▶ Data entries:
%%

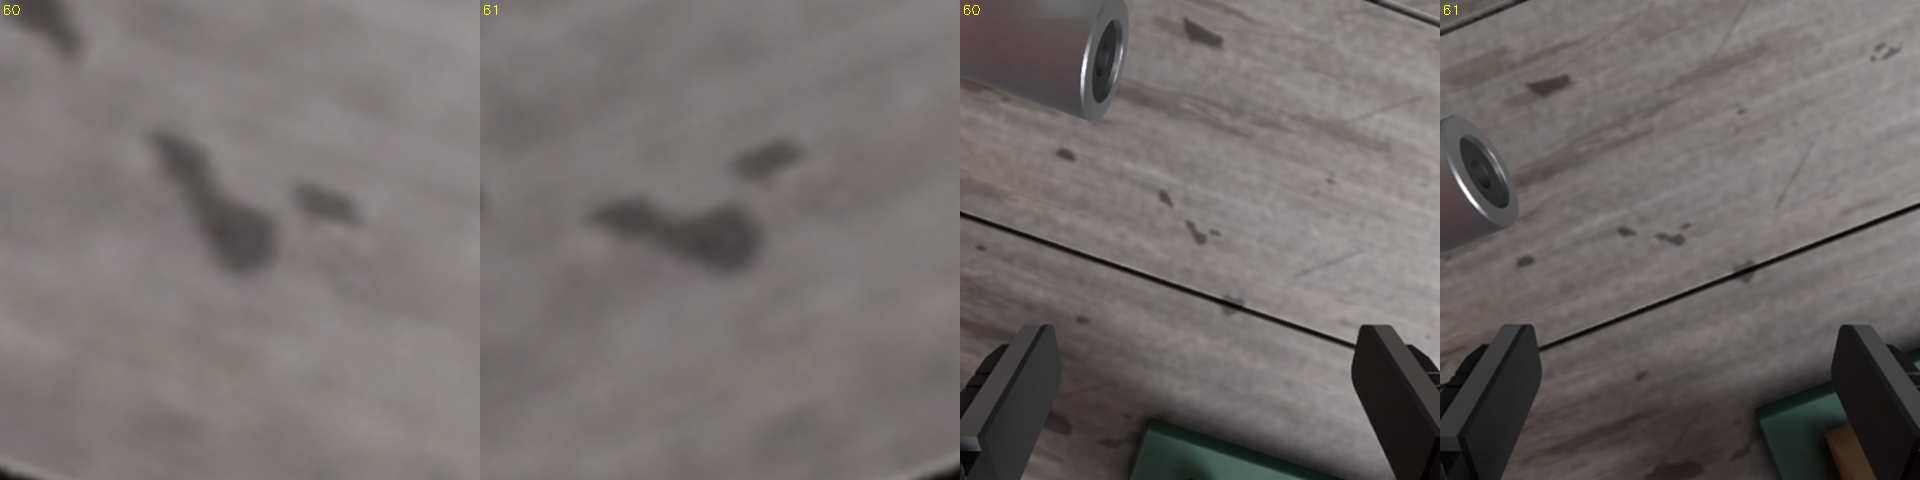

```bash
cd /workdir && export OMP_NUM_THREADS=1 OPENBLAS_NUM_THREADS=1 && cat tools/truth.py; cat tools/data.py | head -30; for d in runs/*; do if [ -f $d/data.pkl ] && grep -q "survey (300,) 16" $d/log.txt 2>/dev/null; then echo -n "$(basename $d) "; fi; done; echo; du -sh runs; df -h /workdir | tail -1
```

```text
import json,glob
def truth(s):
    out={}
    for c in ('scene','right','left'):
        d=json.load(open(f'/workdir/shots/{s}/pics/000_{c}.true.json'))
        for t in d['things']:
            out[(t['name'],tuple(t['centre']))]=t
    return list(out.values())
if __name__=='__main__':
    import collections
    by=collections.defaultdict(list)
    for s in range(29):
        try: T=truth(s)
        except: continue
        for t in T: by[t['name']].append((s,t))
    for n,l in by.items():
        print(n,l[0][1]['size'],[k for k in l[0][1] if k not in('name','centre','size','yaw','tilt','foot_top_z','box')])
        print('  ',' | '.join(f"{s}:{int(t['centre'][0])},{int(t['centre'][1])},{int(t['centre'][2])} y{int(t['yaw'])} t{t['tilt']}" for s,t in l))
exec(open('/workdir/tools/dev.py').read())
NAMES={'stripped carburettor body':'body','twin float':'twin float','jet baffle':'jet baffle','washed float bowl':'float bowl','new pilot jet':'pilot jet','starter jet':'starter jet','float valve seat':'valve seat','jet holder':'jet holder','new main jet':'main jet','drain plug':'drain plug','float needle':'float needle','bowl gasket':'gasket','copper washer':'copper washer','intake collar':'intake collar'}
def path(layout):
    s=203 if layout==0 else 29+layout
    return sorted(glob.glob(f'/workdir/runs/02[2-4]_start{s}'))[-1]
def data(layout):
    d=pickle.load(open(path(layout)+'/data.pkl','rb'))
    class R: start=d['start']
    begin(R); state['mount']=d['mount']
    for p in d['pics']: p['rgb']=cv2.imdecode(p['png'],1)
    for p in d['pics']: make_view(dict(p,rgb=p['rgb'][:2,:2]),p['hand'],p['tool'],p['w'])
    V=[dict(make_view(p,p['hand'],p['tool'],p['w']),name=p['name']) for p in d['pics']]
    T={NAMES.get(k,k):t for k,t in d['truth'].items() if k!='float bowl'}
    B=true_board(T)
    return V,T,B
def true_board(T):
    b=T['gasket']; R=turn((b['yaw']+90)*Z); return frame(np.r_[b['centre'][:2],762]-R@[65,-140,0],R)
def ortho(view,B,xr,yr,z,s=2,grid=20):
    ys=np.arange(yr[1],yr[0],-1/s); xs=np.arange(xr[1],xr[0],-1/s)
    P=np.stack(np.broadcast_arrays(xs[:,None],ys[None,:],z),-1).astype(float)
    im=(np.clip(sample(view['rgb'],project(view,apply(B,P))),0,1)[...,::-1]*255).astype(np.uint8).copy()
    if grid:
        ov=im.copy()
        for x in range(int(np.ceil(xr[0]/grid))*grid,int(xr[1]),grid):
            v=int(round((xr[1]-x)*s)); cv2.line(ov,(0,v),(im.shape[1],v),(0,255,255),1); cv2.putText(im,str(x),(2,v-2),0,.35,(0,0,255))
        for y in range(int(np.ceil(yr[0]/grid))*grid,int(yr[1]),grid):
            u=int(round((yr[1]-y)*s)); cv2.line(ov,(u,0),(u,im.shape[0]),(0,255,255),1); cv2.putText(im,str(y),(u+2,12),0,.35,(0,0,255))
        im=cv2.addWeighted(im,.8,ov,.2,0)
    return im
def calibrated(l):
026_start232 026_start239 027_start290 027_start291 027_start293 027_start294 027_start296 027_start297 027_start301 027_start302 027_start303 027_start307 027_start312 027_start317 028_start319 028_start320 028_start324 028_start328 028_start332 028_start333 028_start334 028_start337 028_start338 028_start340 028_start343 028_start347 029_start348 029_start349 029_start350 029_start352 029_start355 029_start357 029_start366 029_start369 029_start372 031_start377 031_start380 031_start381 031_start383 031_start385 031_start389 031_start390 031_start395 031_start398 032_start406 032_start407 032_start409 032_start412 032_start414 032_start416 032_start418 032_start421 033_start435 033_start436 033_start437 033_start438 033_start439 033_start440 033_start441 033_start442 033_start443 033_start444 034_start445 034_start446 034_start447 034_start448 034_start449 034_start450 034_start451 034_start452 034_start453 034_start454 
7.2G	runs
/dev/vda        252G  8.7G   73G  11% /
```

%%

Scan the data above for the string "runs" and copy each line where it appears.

cd /workdir && export OMP_NUM_THREADS=1 OPENBLAS_NUM_THREADS=1 && cat tools/truth.py; cat tools/data.py | head -30; for d in runs/*; do if [ -f $d/data.pkl ] && grep -q "survey (300,) 16" $d/log.txt 2>/dev/null; then echo -n "$(basename $d) "; fi; done; echo; du -sh runs; df -h /workdir | tail -1
    return sorted(glob.glob(f'/workdir/runs/02[2-4]_start{s}'))[-1]
7.2G	runs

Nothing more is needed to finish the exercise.